Monday, January 22, 2007

A Pass In Time: The Living End

Even when the days seemed to pass by slowly, the weeks really flew. I don't know why. We would sometimes count the days we'd been there, and if we lost track, we'd count again and be surprised at how much time had passed. Our down time wasn't plentiful, but we made the best of it. After work, I'd go running five or six days a week. The altitude was 180 feet above sea level--much lower than Utah--and despite the fact I'd slacked off on my gym routine before I left, I found it surprisingly easy to run three or four miles. Nick usually went with me, and Ken came sometimes, too. About halfway through the rotation, we saw a sign for an abs class starting up, and decided to give it a try. It wasn't easy by any means, but it was fun and something else to do to help pass the time. I don't have a six-pack or anything, but it definitely helped build up my endurance.

Bingo Night
Originally uploaded by currtdawg.
A new gym facility opened right after our arrival, and it was pretty nice.
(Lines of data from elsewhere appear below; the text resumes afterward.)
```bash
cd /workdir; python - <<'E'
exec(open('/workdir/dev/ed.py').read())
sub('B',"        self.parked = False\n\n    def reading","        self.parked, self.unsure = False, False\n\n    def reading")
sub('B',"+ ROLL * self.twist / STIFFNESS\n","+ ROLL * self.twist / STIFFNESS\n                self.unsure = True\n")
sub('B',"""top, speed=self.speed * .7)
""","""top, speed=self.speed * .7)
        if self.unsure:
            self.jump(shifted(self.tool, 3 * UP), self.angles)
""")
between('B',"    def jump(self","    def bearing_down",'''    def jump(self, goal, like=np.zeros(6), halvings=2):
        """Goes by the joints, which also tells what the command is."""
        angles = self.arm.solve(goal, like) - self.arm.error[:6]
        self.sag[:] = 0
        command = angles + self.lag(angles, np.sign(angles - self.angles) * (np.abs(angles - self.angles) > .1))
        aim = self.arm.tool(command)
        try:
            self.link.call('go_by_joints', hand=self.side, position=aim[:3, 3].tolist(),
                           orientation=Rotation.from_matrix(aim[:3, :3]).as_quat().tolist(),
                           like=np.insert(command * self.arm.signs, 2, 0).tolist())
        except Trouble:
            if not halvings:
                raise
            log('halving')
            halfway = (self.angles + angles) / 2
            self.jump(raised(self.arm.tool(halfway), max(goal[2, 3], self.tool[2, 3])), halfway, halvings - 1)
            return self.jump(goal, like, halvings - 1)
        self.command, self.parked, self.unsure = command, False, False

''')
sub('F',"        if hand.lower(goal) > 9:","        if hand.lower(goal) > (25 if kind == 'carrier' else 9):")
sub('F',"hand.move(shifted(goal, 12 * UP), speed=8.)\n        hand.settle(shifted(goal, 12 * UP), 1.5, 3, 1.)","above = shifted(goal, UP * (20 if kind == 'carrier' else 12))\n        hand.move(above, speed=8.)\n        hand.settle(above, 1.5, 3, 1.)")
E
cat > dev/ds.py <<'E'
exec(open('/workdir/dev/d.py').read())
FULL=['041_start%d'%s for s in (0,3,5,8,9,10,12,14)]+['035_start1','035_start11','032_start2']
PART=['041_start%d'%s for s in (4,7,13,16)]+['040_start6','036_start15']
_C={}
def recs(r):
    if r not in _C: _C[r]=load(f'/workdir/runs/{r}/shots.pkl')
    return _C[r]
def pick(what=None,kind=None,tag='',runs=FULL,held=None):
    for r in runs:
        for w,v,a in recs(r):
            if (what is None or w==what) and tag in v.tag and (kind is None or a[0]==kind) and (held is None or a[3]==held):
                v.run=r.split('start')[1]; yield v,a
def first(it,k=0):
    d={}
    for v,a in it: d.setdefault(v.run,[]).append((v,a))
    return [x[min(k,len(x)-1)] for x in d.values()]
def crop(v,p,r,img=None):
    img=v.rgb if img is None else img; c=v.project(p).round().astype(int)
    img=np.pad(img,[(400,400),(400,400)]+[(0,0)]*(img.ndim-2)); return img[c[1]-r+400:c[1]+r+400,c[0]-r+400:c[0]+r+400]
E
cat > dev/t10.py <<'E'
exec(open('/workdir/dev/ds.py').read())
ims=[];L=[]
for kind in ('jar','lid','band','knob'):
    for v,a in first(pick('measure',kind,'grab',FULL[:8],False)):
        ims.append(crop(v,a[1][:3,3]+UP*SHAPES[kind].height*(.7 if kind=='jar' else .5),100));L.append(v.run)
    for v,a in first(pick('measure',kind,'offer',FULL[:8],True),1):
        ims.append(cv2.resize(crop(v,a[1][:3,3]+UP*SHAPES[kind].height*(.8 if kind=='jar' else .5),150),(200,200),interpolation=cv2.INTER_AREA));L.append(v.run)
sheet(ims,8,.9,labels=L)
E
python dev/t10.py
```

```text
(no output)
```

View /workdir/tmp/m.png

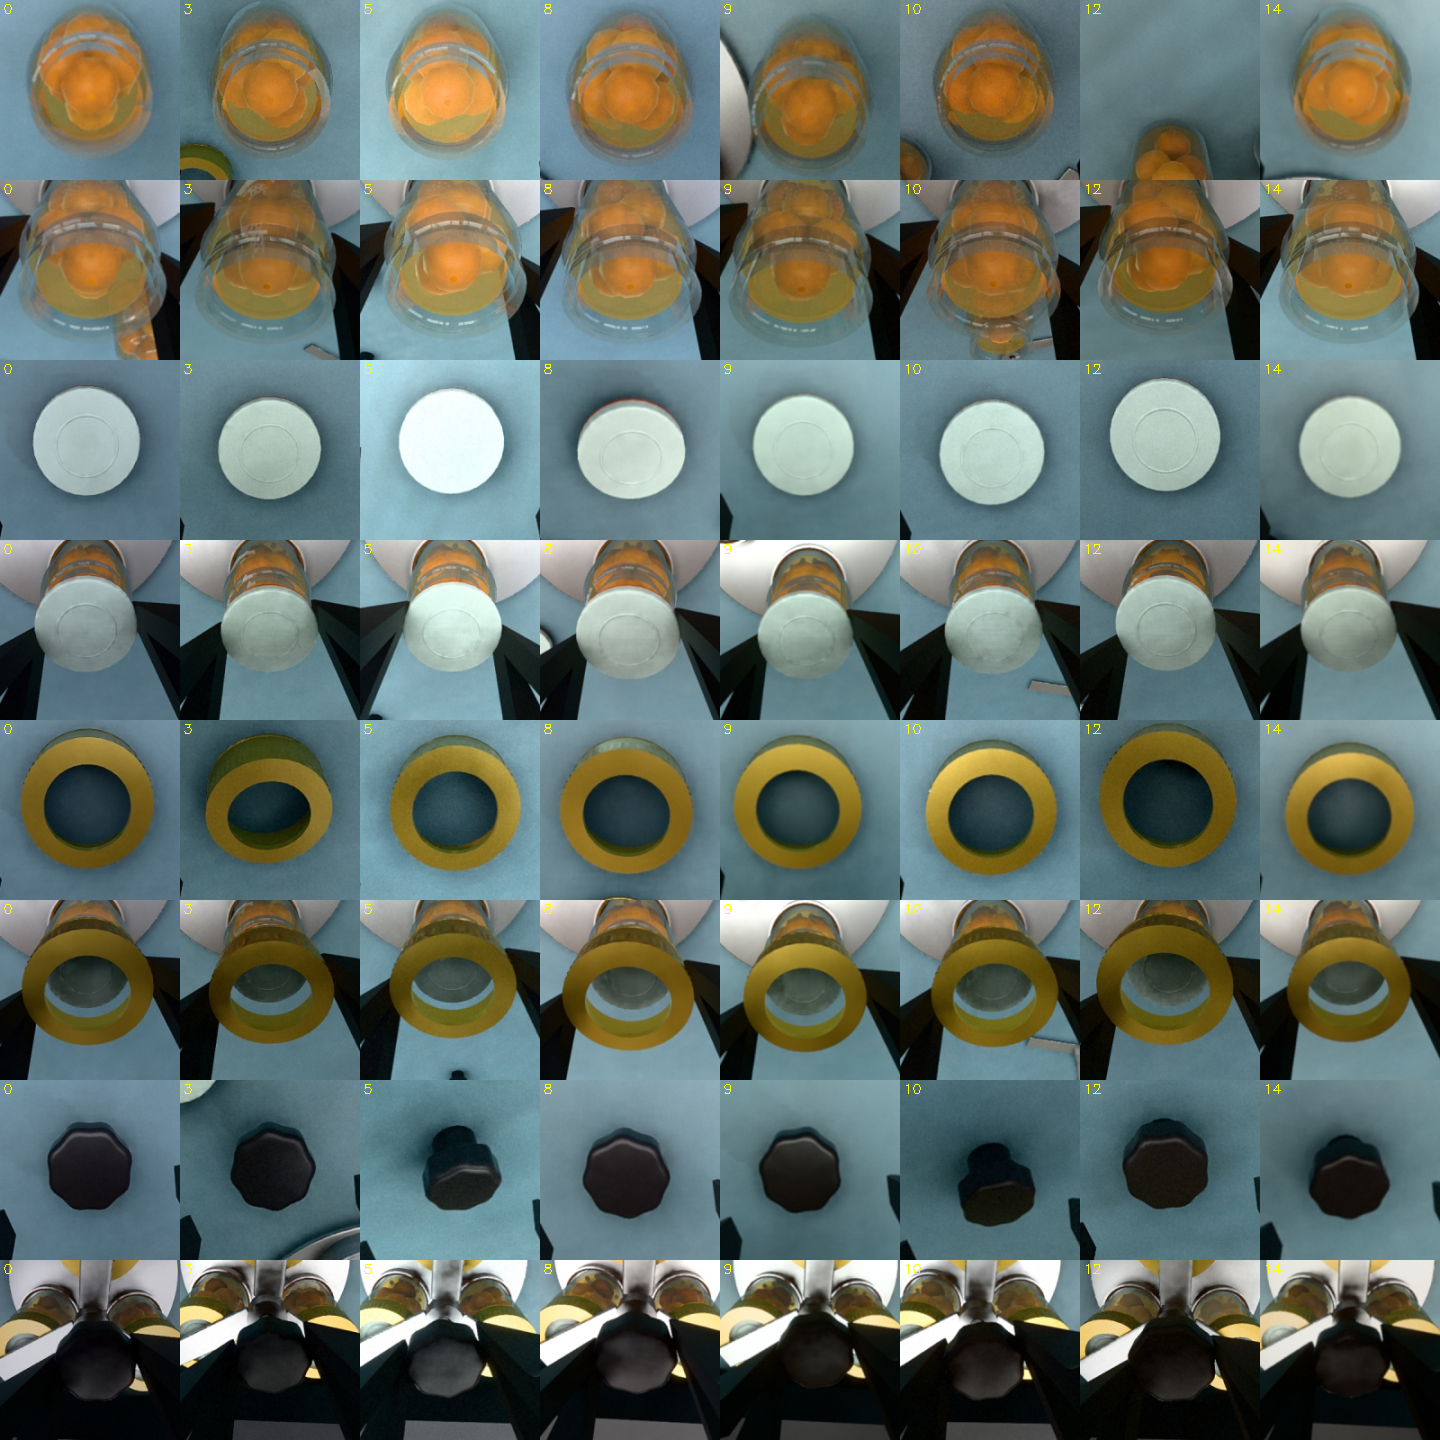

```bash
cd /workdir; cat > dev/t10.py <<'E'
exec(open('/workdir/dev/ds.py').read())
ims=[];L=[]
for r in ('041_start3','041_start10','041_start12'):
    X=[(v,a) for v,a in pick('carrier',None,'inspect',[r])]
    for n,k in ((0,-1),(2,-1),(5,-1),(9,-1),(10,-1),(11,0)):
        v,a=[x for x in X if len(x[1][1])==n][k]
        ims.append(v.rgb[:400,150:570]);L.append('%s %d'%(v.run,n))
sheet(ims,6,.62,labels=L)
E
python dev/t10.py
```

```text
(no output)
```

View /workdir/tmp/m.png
The only problem, and this seems to be a trend in Air Force fitness facilities, was too few treadmills (not to mention the total lack of consideration for the 30-minute rule). Next to the gym was the equally new (and equally nice) recreation centre featuring a mini-movie theatre, big screen televisions, foosball, air hockey, pool, ping-pong, and several gaming stations. This is where bingo was held every Saturday night. Bingo is one of those things on which one can rely whenever deployed. It's social and fun and, even if you don't win, it helps to let you know that the weeks are actually passing by. There were ten games each night; the first nine were for $50, and the last game was worth $100. I won bingo once nearly four years ago in Qatar, but not again until, in early-November, I won the $100 game. It's not cash, though. Instead, they give you a $100 gift card to the B/X, but I wasn't complaining. Then, in mid-December, the normally unlucky me won a second time on a $50 game. A couple weeks after that, Nick's card won three times in the same night. He didn't want to look like an ass, so he had Ken yell bingo for him the second time, and I yelled for him the third time. The Rec Centre also had DVDs to borrow, and even though there were hundreds from which to choose, I wouldn't exactly call it a good selection. Plus, many of them were scratched beyond repair. I tried to watch "JFK" one evening, but every time a key piece of evidence would come up, the screen would freeze and I'd have to skip to the next chapter. I still don't know who fired the shots from the grassy knoll. About a month before I left, I strolled into the library to find they also loaned out DVDs. The selection wasn't as big, but it was much higher quality. They had tons of independent films and documentaries. I began spending my days off watching lots of great movies.
There were four main dining facilities, or DFACs (Dee-Facks), on base. Also run by KBR, the food they served wasn't half bad. I would have liked to have seen more vegetarian options, but when you're catering to such a large, mostly meat-eating crowd, my dietary needs don't exactly fall in line. Luckily, I could always rely on the salad bar or the pasta bar or, in a pinch, get a grilled cheese sandwich. Breakfast was consistently good, and even if I didn't feel like waiting in line for a ready-made omelette, I could always get a bagel or cereal or waffles. Plus, it was free. The only thing was, after four months, it all started to taste the same.
There were two large B/Xs on base, plus a mini-B/X inside H-6. They were pretty well-stocked with anything one would ever really need during a tour in the desert, plus a hefty supply of out-dated, over-priced electronics. Besides various toiletries and the occasional CD, the only thing I ever really bought was PT gear, which isn't cheap. That's what I used my bingo gift card on. Next to both the large B/Xs were food courts that included Pizza Hut, Burger King, and Popeye's. And in January, they opened a Taco Bell (which was plumbed in by Yours Truly). The only one I ever had anything from was Pizza Hut, and it wasn't too bad. But still, paying $8 for a pizza is kinda silly when the chow hall is free.
There was also a very nice movie theatre on base that played newer movies for free, some of them on the same weekend they were released in the States. It was reportedly used by Saddam Hussein back in the day. All the movies were free, but I went only a few times. The first two, I'm a little ashamed to say, were Jackass Number Two and Employee of the Month--neither of which I'd pay to see, but, like anything else, it was a way to pass the time. On New Years Day, we went to see Casino Royale, which was probably the best Bond movie since anything with Sean Connery.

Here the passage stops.